26 de novembro de 2014

olhe o céu encarneirado

Peter O'Sagae, hoje


No cenário dos livros para crianças, quando muito se pensa e discute a respeito de ilustração, textos ilustrados e narrativas visuais (conceitos que se esbarram um tanto, sem contornos), acabamos nos esquecendo de que a imagem não é algo externo aos variados processos criativos e que ela – A IMAGEM – é um elemento constituinte da linguagem literária, independente do código e das relações entre os signos sonoros, visuais e verbais. Repenso e brevemente apresento a questão pois existe um sem-número de autores que reclama a originalidade de suas obras, acreditando estarem eles desobrigados da intertextualidade.

Ora, a Natureza recortada pela linguagem popular costuma oferecer ótimas imagens literárias para a criação de poesia, narrativas e ilustração. Acaso hoje, limpando as estantes, encontrei ovelhas e carneiros nos lençóis de nuvens brancas e cinzentas, criando massas redondas como flocos de algodão, com suas próprias sombras para o olhar mais imaginoso, ainda que esses rebanhos de água sejam cientificamente chamados altos-cúmulos. Então, trouxe para a mesa três livros que se nutrem da mesma imagem, porém motivando narrativas bem diferentes quanto à mensagem que reside ao fundo. O exemplo é didático.


Ana Maria Machado começa a história de BETO, O CARNEIRO (1977) exatamente com um sentimento de insatisfação, o desejo de liberdade do personagem. Cansado de uma vida de carneirices, Bebeto foge do cercado e sobe uma montanha calma e, apenas com um pensamento, resolve virar nuvem. E vira. No entanto, ele se apercebe que as nuvens respondem à vontade dos ventos, como qualquer rebanho às ordens do pastor.
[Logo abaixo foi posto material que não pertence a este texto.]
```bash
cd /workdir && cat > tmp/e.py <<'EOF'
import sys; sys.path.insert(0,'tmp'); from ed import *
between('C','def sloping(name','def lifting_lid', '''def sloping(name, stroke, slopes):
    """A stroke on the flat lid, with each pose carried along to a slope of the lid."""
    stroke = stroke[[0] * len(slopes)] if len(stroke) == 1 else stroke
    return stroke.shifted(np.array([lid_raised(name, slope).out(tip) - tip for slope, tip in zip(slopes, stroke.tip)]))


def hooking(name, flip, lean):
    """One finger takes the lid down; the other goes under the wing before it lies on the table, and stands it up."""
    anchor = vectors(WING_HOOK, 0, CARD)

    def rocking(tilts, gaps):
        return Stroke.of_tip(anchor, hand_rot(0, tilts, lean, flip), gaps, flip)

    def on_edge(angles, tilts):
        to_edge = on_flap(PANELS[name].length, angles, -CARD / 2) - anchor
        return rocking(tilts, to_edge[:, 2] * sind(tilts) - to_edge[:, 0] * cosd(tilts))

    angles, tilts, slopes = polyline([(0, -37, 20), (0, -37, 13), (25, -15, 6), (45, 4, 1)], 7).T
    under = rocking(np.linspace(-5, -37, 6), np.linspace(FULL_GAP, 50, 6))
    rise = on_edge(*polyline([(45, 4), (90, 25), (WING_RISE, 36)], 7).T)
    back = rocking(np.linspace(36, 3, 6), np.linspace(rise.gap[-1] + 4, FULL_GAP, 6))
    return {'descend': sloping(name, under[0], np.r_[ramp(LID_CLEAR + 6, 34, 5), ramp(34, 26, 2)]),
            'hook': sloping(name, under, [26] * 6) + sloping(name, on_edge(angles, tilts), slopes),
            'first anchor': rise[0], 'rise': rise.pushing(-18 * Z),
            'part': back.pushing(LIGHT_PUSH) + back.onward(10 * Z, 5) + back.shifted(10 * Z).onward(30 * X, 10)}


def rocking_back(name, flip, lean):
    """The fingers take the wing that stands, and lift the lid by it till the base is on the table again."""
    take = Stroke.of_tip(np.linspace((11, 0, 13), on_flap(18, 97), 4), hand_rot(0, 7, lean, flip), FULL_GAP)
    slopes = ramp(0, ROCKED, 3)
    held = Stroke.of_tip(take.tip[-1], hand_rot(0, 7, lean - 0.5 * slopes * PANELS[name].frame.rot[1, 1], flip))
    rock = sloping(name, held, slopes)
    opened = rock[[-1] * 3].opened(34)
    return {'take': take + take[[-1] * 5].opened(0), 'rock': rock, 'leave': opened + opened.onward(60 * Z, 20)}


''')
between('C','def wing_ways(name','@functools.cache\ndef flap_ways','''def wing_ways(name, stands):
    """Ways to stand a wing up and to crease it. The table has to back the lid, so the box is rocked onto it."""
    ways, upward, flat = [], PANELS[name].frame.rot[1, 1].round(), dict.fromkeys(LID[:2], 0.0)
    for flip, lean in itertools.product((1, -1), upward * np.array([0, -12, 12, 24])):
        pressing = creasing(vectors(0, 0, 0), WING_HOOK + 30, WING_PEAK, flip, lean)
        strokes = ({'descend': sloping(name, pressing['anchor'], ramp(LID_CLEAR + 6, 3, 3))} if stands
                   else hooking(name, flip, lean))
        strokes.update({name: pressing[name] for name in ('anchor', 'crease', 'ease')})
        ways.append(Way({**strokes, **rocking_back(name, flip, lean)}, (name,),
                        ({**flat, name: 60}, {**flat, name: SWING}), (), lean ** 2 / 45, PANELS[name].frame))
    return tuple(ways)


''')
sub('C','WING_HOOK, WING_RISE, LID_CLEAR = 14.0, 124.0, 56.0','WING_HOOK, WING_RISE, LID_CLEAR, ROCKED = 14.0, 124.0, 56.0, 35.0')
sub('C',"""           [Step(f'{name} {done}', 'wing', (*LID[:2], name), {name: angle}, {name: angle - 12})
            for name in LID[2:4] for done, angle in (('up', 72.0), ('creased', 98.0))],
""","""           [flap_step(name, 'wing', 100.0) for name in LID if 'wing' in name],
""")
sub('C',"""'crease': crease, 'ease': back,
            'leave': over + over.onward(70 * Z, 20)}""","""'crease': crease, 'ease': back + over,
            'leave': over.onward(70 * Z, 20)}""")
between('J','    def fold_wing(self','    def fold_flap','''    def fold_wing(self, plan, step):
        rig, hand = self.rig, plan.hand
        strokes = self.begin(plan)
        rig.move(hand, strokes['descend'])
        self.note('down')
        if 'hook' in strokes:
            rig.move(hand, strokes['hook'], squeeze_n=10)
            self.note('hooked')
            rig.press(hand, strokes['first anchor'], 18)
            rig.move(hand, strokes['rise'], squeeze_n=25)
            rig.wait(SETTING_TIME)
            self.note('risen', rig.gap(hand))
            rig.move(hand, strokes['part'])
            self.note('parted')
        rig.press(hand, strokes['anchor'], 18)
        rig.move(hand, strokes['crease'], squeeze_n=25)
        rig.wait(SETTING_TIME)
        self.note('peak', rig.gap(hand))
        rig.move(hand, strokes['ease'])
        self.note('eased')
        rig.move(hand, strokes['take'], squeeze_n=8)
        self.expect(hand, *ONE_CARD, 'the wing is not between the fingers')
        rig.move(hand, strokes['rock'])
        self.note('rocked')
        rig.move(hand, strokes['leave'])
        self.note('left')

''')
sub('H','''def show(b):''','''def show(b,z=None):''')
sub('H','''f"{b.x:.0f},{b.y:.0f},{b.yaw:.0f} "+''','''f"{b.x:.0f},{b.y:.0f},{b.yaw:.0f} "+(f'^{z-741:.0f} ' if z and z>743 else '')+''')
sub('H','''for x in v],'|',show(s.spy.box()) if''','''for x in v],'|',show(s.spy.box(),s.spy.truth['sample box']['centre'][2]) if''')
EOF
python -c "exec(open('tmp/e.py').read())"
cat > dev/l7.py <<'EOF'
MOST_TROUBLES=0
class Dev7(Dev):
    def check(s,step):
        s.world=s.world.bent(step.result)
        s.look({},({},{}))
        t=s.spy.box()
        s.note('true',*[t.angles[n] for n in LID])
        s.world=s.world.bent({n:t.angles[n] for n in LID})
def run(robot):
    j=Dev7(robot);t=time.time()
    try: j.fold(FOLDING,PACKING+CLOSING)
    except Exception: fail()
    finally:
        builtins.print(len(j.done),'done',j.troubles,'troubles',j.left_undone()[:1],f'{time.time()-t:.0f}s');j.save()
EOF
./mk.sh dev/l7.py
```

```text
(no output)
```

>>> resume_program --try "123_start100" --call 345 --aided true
Bebeto, então, vira espuma das ondas do mar, na terceira vez em que o tema é apresentado aos leitores.

Originalmente lançado com o título Carneirinho, carneirão, o texto pertence a uma categoria de histórias mais conformadoras, fazendo com que Bebeto abandone suas fantasias, compreendendo quanto a liberdade está em aceitar e obedecer sua própria natureza. O encontro com a ovelha Memélia torna ambíguo o final do percurso narrativo, com a introdução de outros temas e valores que não ousam ir além de limites previamente estabelecidos, ao mesmo tempo que marca o não-lugar de todo artista, nem livre, nem preso às convenções, em seu destino itinerante.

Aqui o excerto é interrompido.